Pistes d'exploitation
- Demander aux élèves, regroupés en équipes, de rédiger pour la pièce un prologue qui met en lumière les détails entourant l’expropriation de la famille Landry. Leur demander de partager oralement leur texte avec le groupe-classe.
- Proposer aux élèves, regroupés en équipes, d’interpréter les partitions musicales et les paroles des chansons retrouvées à la fin de l’œuvre avec des instruments de leur choix. Permettre à ceux qui ne peuvent lire la musique d’improviser un accompagnement original. Leur demander d’interpréter une des chansons devant le groupe-classe en choisissant un genre musical qui leur est propre.
- Proposer aux élèves, réunis en dyades, de concevoir un recueil de témoignages relatant la déportation du peuple acadien à travers les yeux de divers personnages fictifs (p. ex., un mari, une épouse, un parent, un enfant, un prisonnier, un soldat britannique). Les inviter à lire des extraits de leur recueil devant le groupe-classe en respectant les éléments prosodiques.
- Inviter les élèves, réunis en dyades, à créer une carte interactive retraçant les trajets suivis par les Acadiens et les Acadiennes lors de leur déportation. Leur proposer d’ajouter des annotations expliquant les lieux et les événements marquants ainsi que les impacts à long terme de cette dispersion géographique. Leur demander de présenter leur carte lors d’une journée consacrée au peuple acadien.

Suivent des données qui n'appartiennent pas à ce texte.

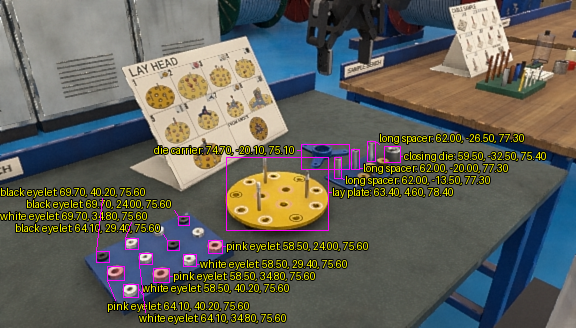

- Présenter la chanson Évangéline au groupe-classe, puis proposer aux élèves de s’en inspirer pour écrire le scénario d’une pièce de théâtre. Prévoir la création de costumes et de décors. Les inviter à jouer la pièce devant les élèves de l’école.
- Inviter les élèves, réunis en équipes représentant la Défense, la Couronne et le jury, à simuler le procès des soldats britanniques ayant participé au Déportement des Acadiens et des Acadiennes. Leur demander de mener des recherches à partir de sources fiables (p. ex., témoignages, lettres, documents d’archives) afin de construire des arguments solides. Inviter les élèves, membres du jury, à délibérer afin de livrer un verdict et à expliquer les raisons derrière leur décision.
Conseils d'utilisation
- Se familiariser avec le Grand Dérangement afin de mettre en contexte la pièce de théâtre, en présentant aux élèves un aperçu de la déportation des Acadiens.
- Accorder une attention particulière aux thèmes délicats dont on traite dans l’œuvre (p. ex., viol, inceste). Prévoir l’aide d’un ou d’une thérapeute au besoin.
- Faire découvrir aux élèves que cette pièce peut comporter plusieurs niveaux de lecture (p. ex., allégorie de l’Acadie) et qu’elle a une portée universelle abordant des thèmes tels que l’oppression des peuples et la quête de justice.
- Sensibiliser les élèves à l’usage du terme « Indien », désormais déconseillé, en le replaçant dans son contexte historique.
- Encourager les élèves à lire d’autres œuvres du même auteur, dont Solstices, Le cœur de la tempête et Pierre, Hélène & Michael, suivi de Cap Enragé, dont les fiches pédagogiques se trouvent dans FousDeLire.
Ressource(s) additionnelle(s)
- IDÉLLO.org, ressources éducatives en ligne, 9e à 12e année, Zachary Richard, toujours batailleur.
- IDÉLLO.org, ressources éducatives en ligne, 9e à 12e année, Série Vox pop : Le français au Nouveau-Brunswick, ça se passe comment?